Каждое воскресенье после вечерни женщины опять собираются в детской вместе с какой-нибудь своей родственницей или подругой, по очереди приглашая к себе гостей с согласия госпожи. В ожидании маленького пиршества, устраиваемого для них хозяйкой, идут беседы, пение, играют в волан, в бирюльки или в какую-нибудь другую игру, в которой нужно проявить ловкость; дети с удовольствием смотрят, пока и сами будут способны забавляться такими играми. Затем подают угощение: молочные блюда, вафли, пышки, хворост или другие кушанья, которые любят дети и женщины. <…> Самый выбор кушаний для этого пиршества делал его приятным для всех. Женщине свойственно любить молочные яства и сахар, кои словно являются символами невинности и кротости — самых милых украшений женского пола. Большинство мужчин, наоборот, предпочитают кушанья с острым вкусом и спиртные напитки; им нужна пища, более соответствующая деятельной и трудолюбивой жизни, для которой природа их предназначила; а когда сие различие вкусов стирается и все смешивается, — перед нами почти безошибочный признак беспорядочного смешения полов. <…> Но сдерживать женщин — этого еще мало, если не сдерживать мужчин, и эта вторая часть домашнего устава, не менее важная, чем первая, еще более трудна; ведь обычно наступление куда сильнее, чем оборона. В республике граждан сдерживают нравы, принципы и добродетель; но можно ли обуздать слуг, наемников, иначе как принуждением, стеснением. Все искусство хозяина состоит в том, чтобы скрыть это принуждение под покровом удовольствия или выгоды, — пусть они думают, будто по собственной воле делают то, что на самом-то деле их заставляют делать».

 

И так далее. Подробно и умилительно. Может, я и сейчас не смогла бы сформулировать, что меня так ужаснуло, но в современной литературе уже написан роман, и читатель, вероятно, уже соотнес с ним это описание. То, что смутно виделось мне годы назад, при первом прочтении «Новой Элоизы», воплотила Маргарет Этвуд в «Рассказе служанки». В структурах общества Республики Гилеад идеалы раскаявшихся в грехах молодости Юлии и Сен-Пре воплощаются в масштабах страны, вымышленной, разумеется, зато достоверной – в отличие от утопии Руссо.

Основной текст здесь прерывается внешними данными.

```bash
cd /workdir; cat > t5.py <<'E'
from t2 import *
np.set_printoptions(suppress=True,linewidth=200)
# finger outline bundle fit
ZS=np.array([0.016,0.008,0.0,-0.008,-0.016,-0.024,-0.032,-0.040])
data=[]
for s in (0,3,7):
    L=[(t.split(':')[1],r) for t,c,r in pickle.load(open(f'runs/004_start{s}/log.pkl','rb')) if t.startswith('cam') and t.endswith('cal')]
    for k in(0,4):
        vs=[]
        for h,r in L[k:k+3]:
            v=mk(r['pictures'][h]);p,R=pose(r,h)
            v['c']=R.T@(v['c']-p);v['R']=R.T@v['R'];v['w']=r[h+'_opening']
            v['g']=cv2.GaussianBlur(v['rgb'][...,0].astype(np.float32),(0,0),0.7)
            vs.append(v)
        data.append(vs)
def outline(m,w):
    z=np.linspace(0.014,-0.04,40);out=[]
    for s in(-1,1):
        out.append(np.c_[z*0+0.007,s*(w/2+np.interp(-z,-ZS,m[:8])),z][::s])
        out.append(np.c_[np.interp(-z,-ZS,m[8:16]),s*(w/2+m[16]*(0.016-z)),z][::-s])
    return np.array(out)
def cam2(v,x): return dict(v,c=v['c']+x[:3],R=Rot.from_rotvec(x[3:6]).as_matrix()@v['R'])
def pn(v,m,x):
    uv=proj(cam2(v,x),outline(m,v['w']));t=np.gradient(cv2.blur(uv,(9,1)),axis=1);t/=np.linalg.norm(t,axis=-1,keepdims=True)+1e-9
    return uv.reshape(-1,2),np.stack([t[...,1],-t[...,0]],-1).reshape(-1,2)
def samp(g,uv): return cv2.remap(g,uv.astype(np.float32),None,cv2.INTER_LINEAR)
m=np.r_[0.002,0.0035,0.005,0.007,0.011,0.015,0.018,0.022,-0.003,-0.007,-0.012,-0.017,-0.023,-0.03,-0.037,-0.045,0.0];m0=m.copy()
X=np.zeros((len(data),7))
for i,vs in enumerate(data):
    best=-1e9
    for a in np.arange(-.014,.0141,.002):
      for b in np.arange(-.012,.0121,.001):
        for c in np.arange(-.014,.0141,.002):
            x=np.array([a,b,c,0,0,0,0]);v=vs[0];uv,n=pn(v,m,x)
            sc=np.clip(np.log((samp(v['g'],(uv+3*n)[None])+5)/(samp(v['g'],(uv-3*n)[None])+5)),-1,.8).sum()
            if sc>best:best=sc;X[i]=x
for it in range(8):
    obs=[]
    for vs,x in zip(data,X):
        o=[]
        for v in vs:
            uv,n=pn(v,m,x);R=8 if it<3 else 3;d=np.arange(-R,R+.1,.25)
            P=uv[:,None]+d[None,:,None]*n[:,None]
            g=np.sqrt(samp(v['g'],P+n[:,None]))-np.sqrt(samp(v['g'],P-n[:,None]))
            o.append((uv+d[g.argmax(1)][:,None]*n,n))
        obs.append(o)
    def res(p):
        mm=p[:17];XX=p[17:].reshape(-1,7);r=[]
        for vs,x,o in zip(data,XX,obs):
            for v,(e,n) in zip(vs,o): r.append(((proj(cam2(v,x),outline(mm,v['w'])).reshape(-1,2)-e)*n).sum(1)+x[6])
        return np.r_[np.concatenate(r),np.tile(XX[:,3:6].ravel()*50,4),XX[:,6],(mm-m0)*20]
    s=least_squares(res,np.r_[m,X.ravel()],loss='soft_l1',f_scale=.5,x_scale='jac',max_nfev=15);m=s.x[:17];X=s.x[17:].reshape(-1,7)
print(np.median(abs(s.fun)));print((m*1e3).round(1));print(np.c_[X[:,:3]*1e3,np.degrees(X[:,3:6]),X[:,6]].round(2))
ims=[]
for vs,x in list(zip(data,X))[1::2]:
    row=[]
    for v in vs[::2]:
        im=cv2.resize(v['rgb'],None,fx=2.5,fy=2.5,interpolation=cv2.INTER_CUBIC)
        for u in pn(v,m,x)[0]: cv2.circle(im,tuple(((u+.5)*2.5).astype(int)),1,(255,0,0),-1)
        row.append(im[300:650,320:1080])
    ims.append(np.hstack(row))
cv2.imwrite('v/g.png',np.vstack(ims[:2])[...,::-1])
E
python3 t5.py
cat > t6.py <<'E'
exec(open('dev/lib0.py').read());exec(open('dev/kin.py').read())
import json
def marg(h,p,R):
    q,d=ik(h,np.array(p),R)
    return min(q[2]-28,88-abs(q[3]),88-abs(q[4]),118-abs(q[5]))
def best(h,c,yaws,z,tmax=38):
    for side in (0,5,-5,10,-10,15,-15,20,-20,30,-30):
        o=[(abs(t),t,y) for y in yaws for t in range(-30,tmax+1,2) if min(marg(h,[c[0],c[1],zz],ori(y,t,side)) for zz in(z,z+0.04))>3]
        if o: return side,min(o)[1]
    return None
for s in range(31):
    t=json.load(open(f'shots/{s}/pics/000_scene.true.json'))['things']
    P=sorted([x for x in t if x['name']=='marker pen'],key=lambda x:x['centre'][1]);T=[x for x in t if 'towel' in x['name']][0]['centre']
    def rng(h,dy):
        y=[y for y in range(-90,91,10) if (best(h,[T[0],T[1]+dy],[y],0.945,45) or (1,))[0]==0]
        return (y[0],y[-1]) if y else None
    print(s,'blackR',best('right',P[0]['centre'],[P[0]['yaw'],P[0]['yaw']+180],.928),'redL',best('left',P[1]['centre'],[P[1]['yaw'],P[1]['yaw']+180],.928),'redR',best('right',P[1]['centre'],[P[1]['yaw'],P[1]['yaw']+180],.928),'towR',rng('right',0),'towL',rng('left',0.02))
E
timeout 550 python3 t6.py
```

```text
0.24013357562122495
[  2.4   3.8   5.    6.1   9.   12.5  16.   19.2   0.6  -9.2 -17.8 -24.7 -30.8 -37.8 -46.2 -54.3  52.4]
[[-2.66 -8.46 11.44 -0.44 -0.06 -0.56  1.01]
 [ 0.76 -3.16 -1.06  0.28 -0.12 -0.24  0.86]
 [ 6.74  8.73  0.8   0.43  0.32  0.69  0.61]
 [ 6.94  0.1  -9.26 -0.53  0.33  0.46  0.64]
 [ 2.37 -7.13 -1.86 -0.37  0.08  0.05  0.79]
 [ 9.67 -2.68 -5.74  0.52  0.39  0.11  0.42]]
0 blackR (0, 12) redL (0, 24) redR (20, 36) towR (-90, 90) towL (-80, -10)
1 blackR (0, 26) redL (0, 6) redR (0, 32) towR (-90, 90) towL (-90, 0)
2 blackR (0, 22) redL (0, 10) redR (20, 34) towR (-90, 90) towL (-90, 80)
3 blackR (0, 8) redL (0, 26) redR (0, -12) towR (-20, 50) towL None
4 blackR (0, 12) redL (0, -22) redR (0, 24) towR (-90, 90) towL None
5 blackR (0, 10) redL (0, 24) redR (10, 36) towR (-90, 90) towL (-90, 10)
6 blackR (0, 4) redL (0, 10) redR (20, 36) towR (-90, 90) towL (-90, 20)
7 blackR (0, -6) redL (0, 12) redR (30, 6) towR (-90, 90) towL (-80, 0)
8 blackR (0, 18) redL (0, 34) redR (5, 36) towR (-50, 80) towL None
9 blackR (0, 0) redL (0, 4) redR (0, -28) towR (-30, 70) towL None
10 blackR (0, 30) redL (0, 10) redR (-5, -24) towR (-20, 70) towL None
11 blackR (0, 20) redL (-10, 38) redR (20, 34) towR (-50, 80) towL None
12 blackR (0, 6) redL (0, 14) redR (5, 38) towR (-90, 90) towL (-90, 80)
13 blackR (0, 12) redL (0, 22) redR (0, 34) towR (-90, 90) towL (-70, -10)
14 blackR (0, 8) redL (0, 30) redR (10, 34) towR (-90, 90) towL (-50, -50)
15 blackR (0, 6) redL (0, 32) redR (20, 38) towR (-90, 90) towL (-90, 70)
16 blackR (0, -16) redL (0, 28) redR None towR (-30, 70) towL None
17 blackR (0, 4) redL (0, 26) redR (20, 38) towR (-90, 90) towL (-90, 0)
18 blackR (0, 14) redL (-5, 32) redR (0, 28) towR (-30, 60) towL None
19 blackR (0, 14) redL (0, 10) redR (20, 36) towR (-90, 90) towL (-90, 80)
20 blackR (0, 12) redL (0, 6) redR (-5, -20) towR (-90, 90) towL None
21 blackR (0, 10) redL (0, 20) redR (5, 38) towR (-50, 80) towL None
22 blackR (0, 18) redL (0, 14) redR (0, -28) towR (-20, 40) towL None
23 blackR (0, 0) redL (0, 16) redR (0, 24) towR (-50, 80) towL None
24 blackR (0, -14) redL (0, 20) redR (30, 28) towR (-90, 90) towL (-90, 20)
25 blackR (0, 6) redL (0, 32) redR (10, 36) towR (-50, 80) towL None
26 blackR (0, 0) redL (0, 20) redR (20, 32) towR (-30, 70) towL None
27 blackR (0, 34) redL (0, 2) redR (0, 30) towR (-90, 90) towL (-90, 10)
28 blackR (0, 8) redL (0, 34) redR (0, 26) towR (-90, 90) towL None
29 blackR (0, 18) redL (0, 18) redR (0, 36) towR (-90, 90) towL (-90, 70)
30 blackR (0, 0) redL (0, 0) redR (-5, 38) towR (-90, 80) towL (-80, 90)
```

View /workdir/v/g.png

Честно говоря, лично я не в восторге и от этого романа. На мой взгляд, в нем последовательно перечисляются сексуальные преступления, одно за другим – изнасилование, сексуальная эксплуатация, принуждение к вынашиванию плода, обрезание клитора, педофилия. Что там еще было по списку? Словно автор проходит по маркерам западной аудитории, играя на запретных сексуальных фантазиях и педалируя чувство превосходства – ну что вы, мы не такие, мы такое не допустим! В результате я так и не смогла ни дочитать «Рассказ служанки», ни досмотреть сериал, но не могу не признать, что атмосфера поместья господ де Вольмар представлена в нем с пугающей достоверностью. Разве что у Руссо, на мой взгляд, страшнее. Без сексуальных преступлений, на одних улыбках хозяйки и молочной диете для служанок и псевдоазартных играх для слуг – намного страшнее.

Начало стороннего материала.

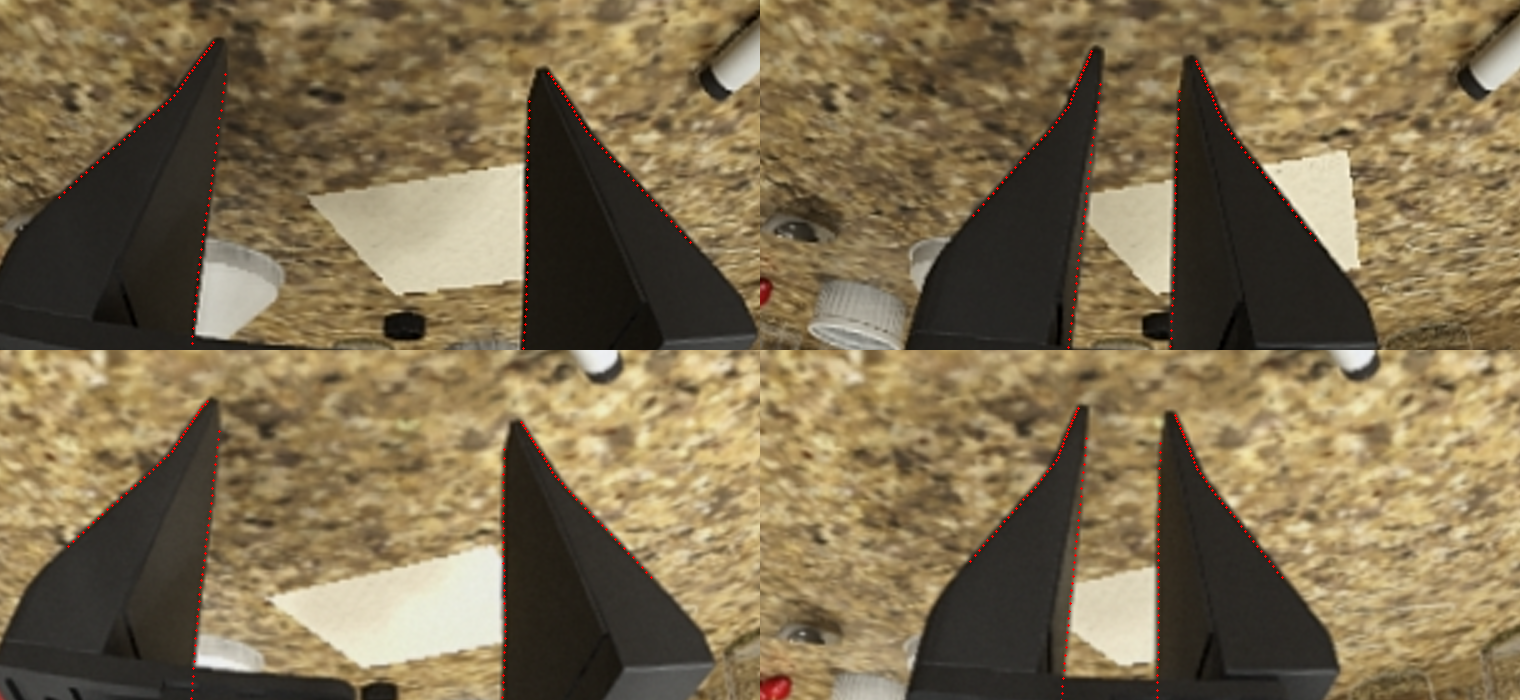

А вот романа, переосмысливающего моральные установки, заданные произведениями великой русской литературы, пожалуй, что и нет. Будет ли? Увидим ли мы этот мир глазами современного человека и, несмотря на гениальность текстов, ужаснемся? А то в тяжелые годы мы так и перечитываем Л. Н. Т. и воссоздаем сей дивный старый мир в своих судьбах.